In order to investigate the general expression profile of AEBP1, RT-PCR was performed on a range of commercially available human tissues. This demonstrated a ubiquitous expression of AEBP1 (Fig. 2D).

Biochemical collagen analyses

Fibroblast cultures were established from a skin biopsy from patient 1. SDS-PAGE analysis of metabolically labelled procollagens and pepsin-digested fluorescently labelled collagens extracted from the medium and the cell layer of dermal fibroblast cultures showed a normal electrophoretic pattern for the bands representing the α-chains of types I, III and V (pro)collagen proteins, without clear qualitative or quantitative alterations (data not shown).

Analysis of the urinary collagen cross-links from patient 1 revealed a lysylpyridinoline/hydroxylysylpyridinoline (LP/HP) ratio of 0.27, which is similar to that of normal controls (LP/HP, 0.19 ± 0.02; range, 0.12–0.25; n = 179).

Ultrastructural collagen analysis

We evaluated collagen fibril architecture in the reticular dermis of a skin biopsy from both patients by transmission electron microscopy (TEM). Cross-sectional TEM profiles in both patients demonstrated fibrils with variable diameters, and some fibrils displayed a small flower-like appearance with irregular contours (Fig. 3A). Morphometric analysis revealed mildly increased fibril diameters with a somewhat broader distribution of fibril diameters (patient 1, 97.8 ± 9.6 nm; patient 2, 98.7 ± 13.3 nm) compared to control (90.8 ± 7.1 nm). Interfibrillar spaces appeared grossly normal in patient 2 but were larger and filled with amorphous granulofilamentous deposits in patient 1 (Fig. 3A). In addition, the morphology of elastin showed an altered appearance with ruffled edges in both patients (Fig. 3B). Fibroblasts were morphologically normal and did not show dilated endoplasmic reticulum or other ultrastructural signs of activation of the unfolded protein response and/or autophagy (data not shown).

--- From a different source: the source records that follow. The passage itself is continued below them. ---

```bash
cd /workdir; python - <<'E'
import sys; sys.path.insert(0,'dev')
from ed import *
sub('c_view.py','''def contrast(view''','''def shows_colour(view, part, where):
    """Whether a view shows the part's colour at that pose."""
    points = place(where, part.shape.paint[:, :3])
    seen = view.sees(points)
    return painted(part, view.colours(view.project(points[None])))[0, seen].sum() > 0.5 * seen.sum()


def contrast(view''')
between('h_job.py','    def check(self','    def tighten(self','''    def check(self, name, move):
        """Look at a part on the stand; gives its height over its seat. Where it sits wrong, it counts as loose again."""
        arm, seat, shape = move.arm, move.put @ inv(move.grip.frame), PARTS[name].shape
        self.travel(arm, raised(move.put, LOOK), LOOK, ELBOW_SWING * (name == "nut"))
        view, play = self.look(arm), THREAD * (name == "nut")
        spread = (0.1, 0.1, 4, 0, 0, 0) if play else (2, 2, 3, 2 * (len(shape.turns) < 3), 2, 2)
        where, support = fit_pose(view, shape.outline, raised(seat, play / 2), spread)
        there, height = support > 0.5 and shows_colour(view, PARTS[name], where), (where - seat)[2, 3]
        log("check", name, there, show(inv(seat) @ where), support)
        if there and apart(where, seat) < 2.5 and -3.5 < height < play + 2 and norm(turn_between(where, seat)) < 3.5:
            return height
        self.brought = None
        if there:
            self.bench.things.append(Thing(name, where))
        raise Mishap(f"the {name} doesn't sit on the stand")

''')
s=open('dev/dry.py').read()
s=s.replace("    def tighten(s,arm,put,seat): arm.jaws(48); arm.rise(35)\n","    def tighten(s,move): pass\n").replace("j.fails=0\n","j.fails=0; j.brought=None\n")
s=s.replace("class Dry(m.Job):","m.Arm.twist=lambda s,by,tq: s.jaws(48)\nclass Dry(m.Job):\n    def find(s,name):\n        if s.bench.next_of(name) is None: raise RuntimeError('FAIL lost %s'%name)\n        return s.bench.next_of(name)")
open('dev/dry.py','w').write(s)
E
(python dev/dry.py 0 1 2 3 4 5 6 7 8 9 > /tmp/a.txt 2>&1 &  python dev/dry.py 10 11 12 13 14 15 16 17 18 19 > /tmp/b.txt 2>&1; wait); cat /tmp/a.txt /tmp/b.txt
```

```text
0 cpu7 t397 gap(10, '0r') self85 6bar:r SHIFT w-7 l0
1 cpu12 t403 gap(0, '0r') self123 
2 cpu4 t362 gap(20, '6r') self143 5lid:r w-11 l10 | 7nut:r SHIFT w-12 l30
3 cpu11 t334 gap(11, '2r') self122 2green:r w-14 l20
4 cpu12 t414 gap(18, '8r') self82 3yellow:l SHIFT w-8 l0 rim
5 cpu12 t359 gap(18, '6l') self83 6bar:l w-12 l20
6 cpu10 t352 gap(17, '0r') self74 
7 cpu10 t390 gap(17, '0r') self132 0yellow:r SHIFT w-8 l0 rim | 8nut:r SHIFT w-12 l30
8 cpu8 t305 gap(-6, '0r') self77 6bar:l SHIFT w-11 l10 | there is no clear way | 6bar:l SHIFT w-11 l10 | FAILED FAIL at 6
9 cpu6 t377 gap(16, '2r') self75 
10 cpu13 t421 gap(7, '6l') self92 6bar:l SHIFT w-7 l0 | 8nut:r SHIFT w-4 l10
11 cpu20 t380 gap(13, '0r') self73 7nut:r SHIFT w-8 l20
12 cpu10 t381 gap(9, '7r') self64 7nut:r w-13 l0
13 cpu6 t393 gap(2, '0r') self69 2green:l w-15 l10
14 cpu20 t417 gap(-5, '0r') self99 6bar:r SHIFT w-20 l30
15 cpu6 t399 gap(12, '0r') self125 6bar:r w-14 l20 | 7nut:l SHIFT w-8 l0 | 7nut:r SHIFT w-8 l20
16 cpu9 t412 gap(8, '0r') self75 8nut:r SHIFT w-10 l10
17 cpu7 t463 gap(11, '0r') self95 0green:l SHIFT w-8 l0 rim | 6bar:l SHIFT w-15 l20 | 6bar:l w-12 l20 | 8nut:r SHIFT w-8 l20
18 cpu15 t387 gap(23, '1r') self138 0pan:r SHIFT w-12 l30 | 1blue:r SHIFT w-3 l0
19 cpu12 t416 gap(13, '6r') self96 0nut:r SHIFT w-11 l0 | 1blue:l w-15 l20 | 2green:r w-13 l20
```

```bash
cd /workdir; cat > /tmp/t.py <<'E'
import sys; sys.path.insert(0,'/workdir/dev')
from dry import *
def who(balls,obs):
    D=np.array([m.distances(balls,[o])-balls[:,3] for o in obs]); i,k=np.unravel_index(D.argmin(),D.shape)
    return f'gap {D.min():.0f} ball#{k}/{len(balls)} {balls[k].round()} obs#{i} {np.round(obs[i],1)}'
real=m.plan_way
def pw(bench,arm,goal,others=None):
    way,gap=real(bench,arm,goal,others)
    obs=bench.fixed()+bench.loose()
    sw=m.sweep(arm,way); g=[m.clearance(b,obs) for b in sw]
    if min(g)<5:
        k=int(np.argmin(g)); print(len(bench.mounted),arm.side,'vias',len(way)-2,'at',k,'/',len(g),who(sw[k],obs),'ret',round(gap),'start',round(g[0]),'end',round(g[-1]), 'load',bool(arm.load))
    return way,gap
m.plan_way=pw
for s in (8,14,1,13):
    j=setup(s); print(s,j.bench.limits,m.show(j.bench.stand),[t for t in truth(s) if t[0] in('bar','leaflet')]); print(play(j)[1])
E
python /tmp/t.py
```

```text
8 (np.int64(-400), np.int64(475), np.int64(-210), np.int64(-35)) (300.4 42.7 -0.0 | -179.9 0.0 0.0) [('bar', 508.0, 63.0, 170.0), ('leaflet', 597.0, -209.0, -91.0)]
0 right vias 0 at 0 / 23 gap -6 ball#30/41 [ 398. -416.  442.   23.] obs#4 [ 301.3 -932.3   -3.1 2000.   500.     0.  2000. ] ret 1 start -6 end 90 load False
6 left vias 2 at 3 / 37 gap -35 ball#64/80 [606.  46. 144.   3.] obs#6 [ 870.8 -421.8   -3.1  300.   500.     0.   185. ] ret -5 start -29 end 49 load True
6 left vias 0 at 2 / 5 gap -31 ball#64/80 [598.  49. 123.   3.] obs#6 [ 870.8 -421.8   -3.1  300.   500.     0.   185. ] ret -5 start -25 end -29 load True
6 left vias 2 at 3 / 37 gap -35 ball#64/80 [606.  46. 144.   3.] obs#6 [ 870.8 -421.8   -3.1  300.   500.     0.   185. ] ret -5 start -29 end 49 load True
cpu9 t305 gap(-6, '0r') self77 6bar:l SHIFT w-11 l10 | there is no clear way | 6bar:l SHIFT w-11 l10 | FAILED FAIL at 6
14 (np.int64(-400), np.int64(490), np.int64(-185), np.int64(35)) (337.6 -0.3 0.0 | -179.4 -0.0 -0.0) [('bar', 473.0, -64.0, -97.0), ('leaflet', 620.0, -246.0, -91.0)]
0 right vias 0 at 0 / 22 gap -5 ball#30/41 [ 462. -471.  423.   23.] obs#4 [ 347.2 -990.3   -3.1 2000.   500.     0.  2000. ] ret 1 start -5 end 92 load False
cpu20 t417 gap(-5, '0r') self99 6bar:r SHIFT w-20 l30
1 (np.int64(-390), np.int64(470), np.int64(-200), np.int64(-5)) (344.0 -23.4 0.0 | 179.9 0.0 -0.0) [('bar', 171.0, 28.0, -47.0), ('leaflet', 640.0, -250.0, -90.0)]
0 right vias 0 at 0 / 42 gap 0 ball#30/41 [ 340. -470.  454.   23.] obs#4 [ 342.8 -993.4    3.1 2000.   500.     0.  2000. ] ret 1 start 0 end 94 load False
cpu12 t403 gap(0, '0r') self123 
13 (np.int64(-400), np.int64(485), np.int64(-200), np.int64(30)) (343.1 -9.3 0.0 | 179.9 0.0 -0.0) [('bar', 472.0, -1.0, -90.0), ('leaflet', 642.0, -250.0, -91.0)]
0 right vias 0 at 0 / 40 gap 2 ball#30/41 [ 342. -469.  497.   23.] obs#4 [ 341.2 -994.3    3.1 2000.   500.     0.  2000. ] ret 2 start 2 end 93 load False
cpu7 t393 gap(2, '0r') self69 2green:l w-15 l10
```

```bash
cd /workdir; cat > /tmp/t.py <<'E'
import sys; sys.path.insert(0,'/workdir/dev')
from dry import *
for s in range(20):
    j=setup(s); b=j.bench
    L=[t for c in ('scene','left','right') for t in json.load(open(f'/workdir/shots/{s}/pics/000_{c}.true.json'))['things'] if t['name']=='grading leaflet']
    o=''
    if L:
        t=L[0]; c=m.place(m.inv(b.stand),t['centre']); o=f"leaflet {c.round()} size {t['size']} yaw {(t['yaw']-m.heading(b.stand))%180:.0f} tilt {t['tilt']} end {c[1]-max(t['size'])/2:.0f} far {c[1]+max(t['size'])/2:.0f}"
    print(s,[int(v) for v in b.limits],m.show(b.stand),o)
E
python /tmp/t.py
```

Ultrastructural studies. (A) Cross-sectional TEM of the reticular dermis of patients shows increased interfibrillar spacing with granulofilamentous deposits, some variability in the diameter of the fibrils as well as the presence of fibrils with irregular diameters (arrowheads) compared to control. Scale bar, 1 μm. Histogram of the size distribution of fibril areas measured on cross section (n = 500). C, control; P, patient. (B) Elastin deposited in the reticular dermis of patients shows a ruffled appearance on the edges. Scale bar, 1 μm.
Figure 3

Ultrastructural studies. (A) Cross-sectional TEM of the reticular dermis of patients shows increased interfibrillar spacing with granulofilamentous deposits, some variability in the diameter of the fibrils as well as the presence of fibrils with irregular diameters (arrowheads) compared to control. Scale bar, 1 μm. Histogram of the size distribution of fibril areas measured on cross section (n = 500). C, control; P, patient. (B) Elastin deposited in the reticular dermis of patients shows a ruffled appearance on the edges. Scale bar, 1 μm.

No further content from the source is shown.